Another thing that Asimov failed to comment on was the lasting impact of Cote’s ideas on popular culture of the next century.  In 1930, David Butler made a cute little musical film set fifty years into the future (1980) called “Just Imagine.”  In the opening scenes, he had 200-story skyscrapers and rows of aircraft flying at different levels.  At an intersection, in a hovering bucket, was a traffic cop directing the air traffic.  This is not unlike the “Aviation Police” on the card presented on page 40 of “Futuredays.”  Page 64 shows automatic Barbers and mechanical Tailors taking care of customers with little human intervention.  All the ideas that were presented, in jest on the Jetsons, sixty years later.  Many of Cote’s notions of the future were held long into the 20th Century.  Asimov would have done well to explain why these were such cherished visions of life yet to come.

Whether it is looking at old science fiction shows like Space 1999, or reading old science fiction novels that warn of future doom, we find comfort in how the past viewed the future.  Maybe because they always seem to miss key inventions, or give too much credit to their own work, they have always gotten the future wrong.  It makes us feel better, I believe, to see their folly because we hope it makes our current dire predictions just as inaccurate.

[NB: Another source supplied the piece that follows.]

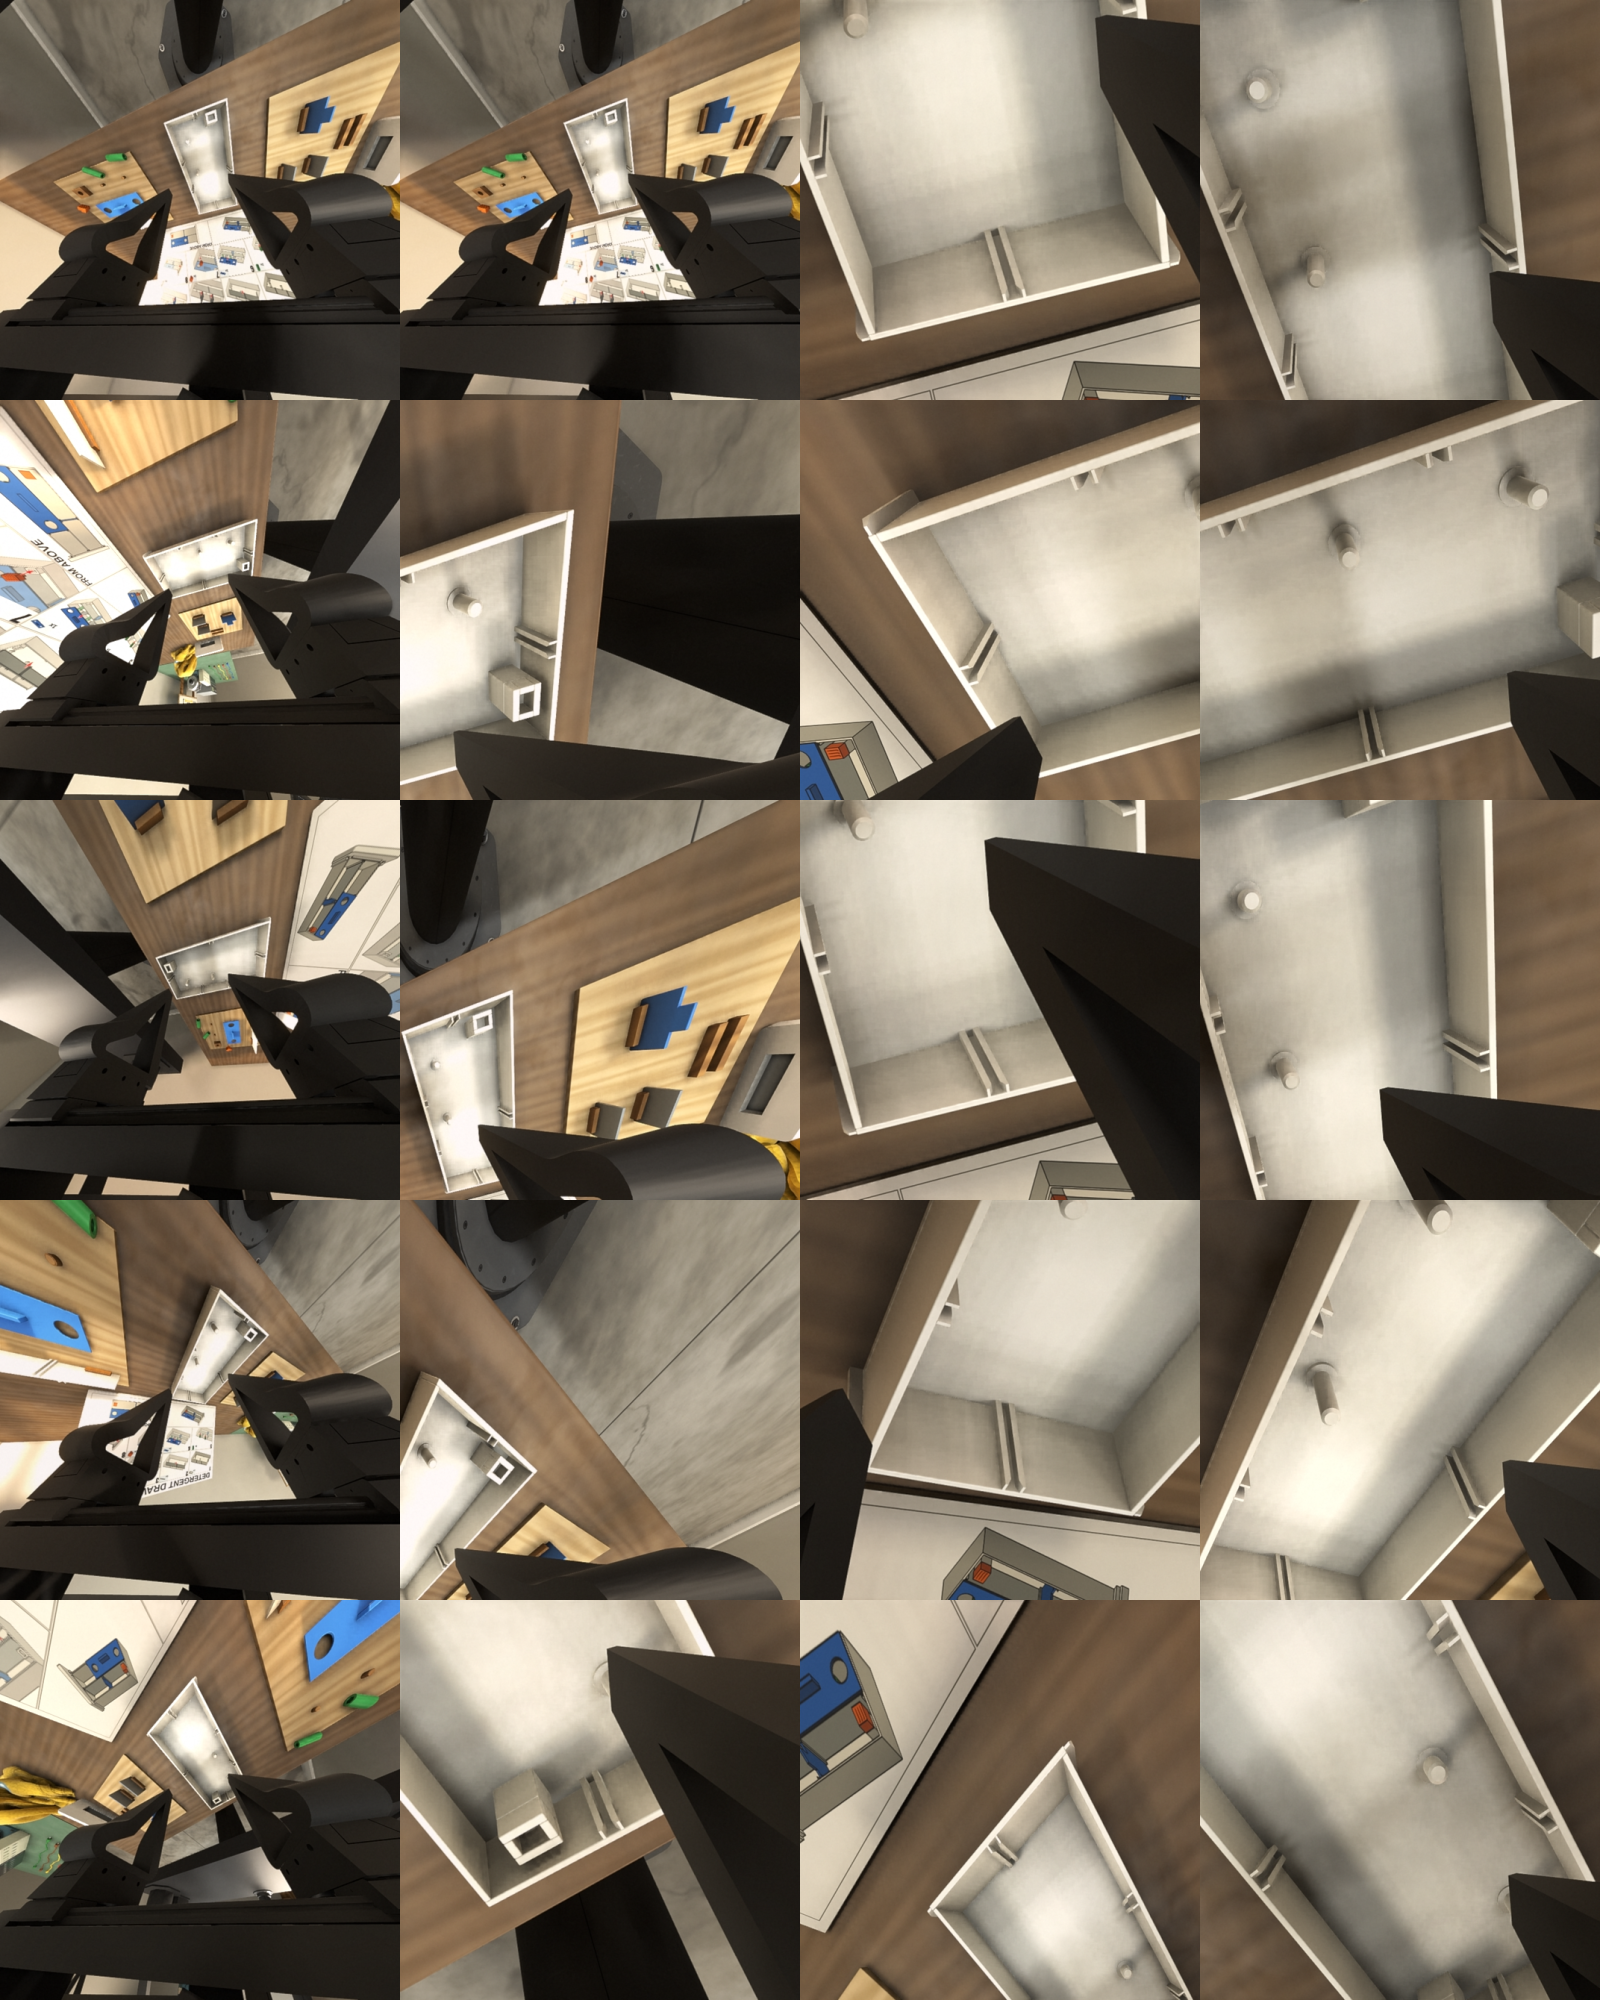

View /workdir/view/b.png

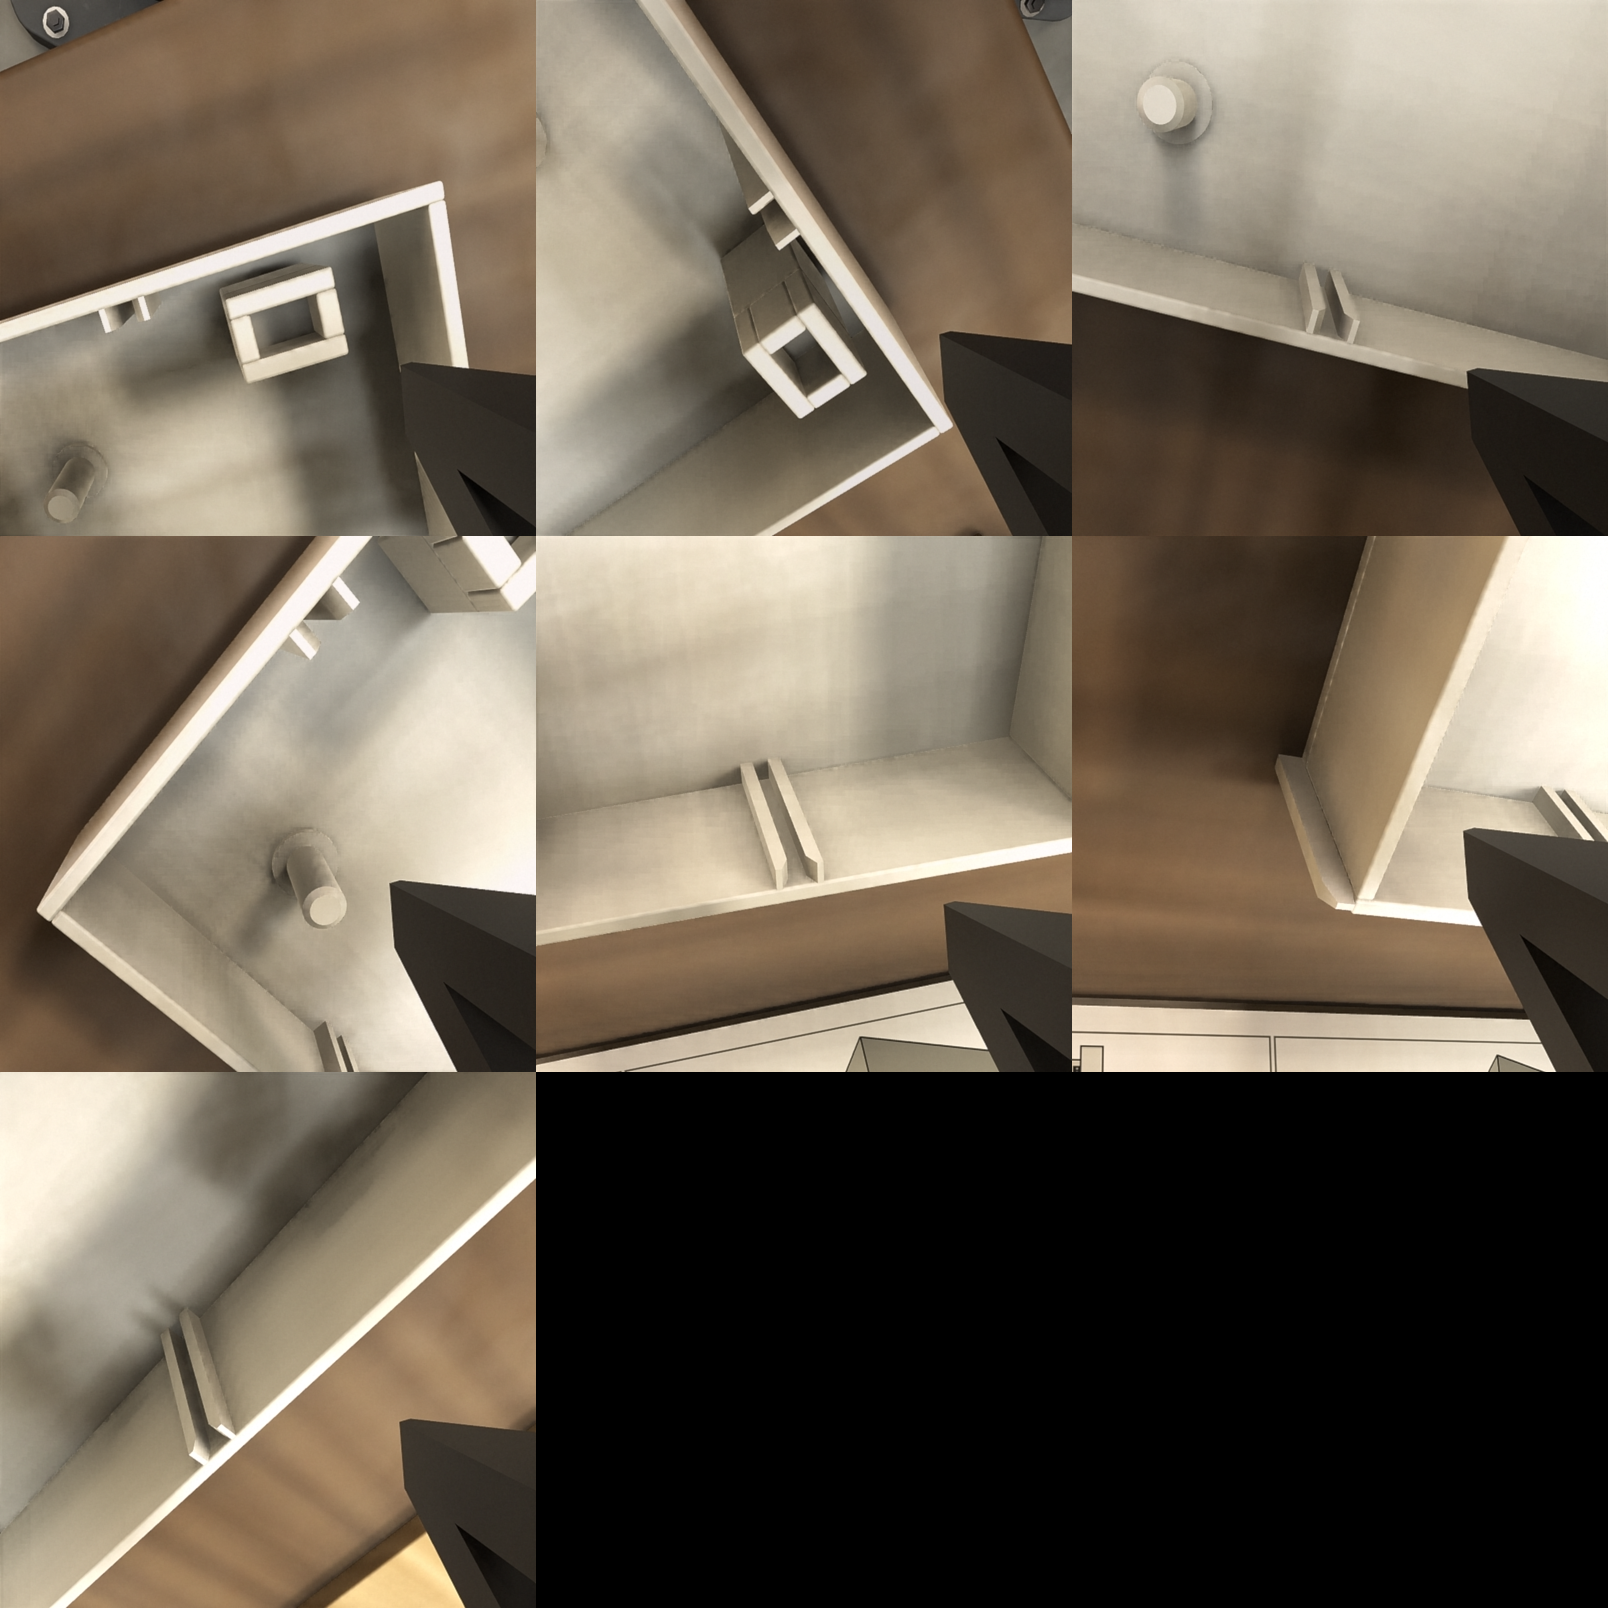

“Futuredays: A Nineteenth-Century Vision of the Year 2000” is still in print and an enjoyable read for the reasons I have speculated on above.  The introductory essay on futurism by Isaac Asimov has not been reprinted elsewhere and is worth the cost of the book alone.  The reflections by Asimov on each idea presented in the artwork are interesting and informative, as Asimov often is.  The chance to see another time’s vision of our lives, however light, is always an interesting reflection on the society of the time.  It helps us see how our own time reflects on our vision of the future.